Born in East Orange, N.J., Mr. Reynolds graduated from New York Military Academy and, mid-World War II, accepted an appointment to the U.S. Merchant Marine Academy.  He served as a midshipman engineer below decks aboard lightly armed Liberty and troop ships in Pacific theater convoys – under constant threat from typhoons, submarine and aircraft attack.

With his degree in mechanical engineering from Kings Point, Mr. Reynolds began work in 1948 as a junior draftsman at Bendix Aviation Corporation’s Scintilla Magneto Division in upstate Sidney, New York.  A gifted leader, his management capabilities were soon recognized and subsequently challenged by a series of increasingly responsible assignments in aerospace and automotive manufacturing plants.  His career with Bendix and its subsequent corporate incarnations spanned locations from Sidney, to Davenport, Iowa, Denver, Mexico City, South Bend, Indiana, New Hartford, New York, European headquarters in Paris, and world headquarters in Detroit.

After retirement from Allied-Signal, Mr. Reynolds continued to serve in business as a director of the National Bank of Detroit and, responding to an emergency, as interim Chairman and CEO of InterMet Corporation, then one of the world’s largest independent makers of automotive castings.

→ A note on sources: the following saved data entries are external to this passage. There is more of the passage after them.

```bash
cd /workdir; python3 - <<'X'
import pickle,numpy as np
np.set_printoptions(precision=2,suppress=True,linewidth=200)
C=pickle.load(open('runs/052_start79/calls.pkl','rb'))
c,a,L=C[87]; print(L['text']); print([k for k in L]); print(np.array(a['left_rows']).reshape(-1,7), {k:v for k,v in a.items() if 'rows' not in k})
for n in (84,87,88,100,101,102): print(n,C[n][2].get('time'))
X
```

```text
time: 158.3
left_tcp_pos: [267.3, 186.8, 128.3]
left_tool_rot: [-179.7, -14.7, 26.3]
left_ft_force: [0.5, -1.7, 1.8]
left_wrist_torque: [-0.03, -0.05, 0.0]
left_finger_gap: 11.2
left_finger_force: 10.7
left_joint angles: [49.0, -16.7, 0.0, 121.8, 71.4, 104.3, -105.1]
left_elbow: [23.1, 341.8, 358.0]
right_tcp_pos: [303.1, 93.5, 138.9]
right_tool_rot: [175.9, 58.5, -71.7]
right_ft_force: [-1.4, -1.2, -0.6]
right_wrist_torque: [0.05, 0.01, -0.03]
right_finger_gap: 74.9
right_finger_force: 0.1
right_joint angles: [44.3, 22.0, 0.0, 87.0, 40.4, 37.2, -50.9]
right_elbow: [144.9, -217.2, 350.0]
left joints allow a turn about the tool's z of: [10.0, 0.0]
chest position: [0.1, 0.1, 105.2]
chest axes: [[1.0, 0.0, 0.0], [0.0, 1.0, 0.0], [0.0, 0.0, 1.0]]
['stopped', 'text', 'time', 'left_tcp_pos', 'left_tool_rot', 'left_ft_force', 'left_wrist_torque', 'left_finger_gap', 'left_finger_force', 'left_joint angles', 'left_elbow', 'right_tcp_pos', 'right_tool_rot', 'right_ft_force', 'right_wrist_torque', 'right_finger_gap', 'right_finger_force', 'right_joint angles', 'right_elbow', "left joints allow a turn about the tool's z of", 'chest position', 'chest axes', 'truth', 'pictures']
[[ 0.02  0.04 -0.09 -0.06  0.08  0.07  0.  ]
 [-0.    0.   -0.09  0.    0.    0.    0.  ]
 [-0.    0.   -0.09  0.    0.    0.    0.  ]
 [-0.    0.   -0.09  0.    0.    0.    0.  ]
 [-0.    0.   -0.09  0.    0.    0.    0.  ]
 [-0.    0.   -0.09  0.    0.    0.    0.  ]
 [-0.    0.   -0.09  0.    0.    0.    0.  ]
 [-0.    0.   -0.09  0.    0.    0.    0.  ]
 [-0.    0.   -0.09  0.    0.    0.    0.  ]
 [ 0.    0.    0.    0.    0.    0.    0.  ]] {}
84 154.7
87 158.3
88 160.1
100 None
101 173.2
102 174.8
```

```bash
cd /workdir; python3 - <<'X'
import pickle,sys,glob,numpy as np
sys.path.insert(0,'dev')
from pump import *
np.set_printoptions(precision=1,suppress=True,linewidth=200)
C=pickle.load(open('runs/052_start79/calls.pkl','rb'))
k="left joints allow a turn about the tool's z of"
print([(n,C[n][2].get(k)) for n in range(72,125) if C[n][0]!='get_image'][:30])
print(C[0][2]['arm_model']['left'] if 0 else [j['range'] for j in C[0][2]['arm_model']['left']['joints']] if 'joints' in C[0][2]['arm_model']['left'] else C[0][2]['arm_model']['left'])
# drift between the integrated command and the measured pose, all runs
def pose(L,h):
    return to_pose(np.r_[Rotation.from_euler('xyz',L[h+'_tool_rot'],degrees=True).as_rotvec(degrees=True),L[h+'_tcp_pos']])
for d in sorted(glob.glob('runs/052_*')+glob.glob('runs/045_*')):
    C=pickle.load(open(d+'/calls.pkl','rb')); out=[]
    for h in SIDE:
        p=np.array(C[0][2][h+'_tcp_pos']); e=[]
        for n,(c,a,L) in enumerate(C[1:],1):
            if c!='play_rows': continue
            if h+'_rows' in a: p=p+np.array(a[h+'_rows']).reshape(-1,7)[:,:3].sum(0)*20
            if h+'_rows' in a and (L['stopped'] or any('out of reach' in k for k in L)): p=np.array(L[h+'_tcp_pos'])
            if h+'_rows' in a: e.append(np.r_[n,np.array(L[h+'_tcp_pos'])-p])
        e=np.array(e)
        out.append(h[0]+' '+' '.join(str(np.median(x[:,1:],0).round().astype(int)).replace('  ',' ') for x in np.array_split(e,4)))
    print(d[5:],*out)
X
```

Since 1989, Mace has mostly delighted in the company of his lifelong partner and sweetheart, at home with Rhea on the Indian River in Stuart, and spending summers together in Cooperstown, New York, where they lovingly restored and maintain the 1808 Robert Campbell house on Otsego Lake.

Mr. Reynolds’ Cooperstown roots include his first boyhood summer job as a field hand assisting his grandfather Edric Mason, who managed Grasslands Farm and other agricultural operations for renowned equestrian F. Ambrose Clark.  In recent years, Mr. Reynolds has cherished the regular company of many golfing pals, frequent visits from out of town friends and family, and neighbors whom he warmly engaged by chance from the sidewalk, often with sleeves rolled up, rake in hand, and perspiration glistening on his brow.

Son of Cooperstown natives Frederick L. and Bernice (Mason) Reynolds, Mr. Reynolds’ children are Jeffrey, of Waterville, New York; Jennifer and John Brickley of Gilbertsville, New York; and Mark and Susan Reynolds of El Paso, Texas.  Grandchildren are Benjamin and Heidi Reynolds of Pucon, Chile, (great-grandsons, Alexander and Oliver); Edric Reynolds of Denver, Colorado; Christopher and Ashley Brickley of Niles, Michigan (great-grandchildren, John, Ella and Nora); sisters Lauren and Dana Reynolds of Washington, D.C.; Evan Reynolds of Chicago, and Zoe Brickley of Greensboro, Vermont.  Mr. Reynolds’s sister Jerry and her husband Charles Boutin reside in Denver.

Services were private for the family, but an announcement of a memorial gathering in Cooperstown later this year will be forthcoming.  Friends are encouraged to consider contributing in Mace’s honor to their neighborhood hospice-palliative care organization.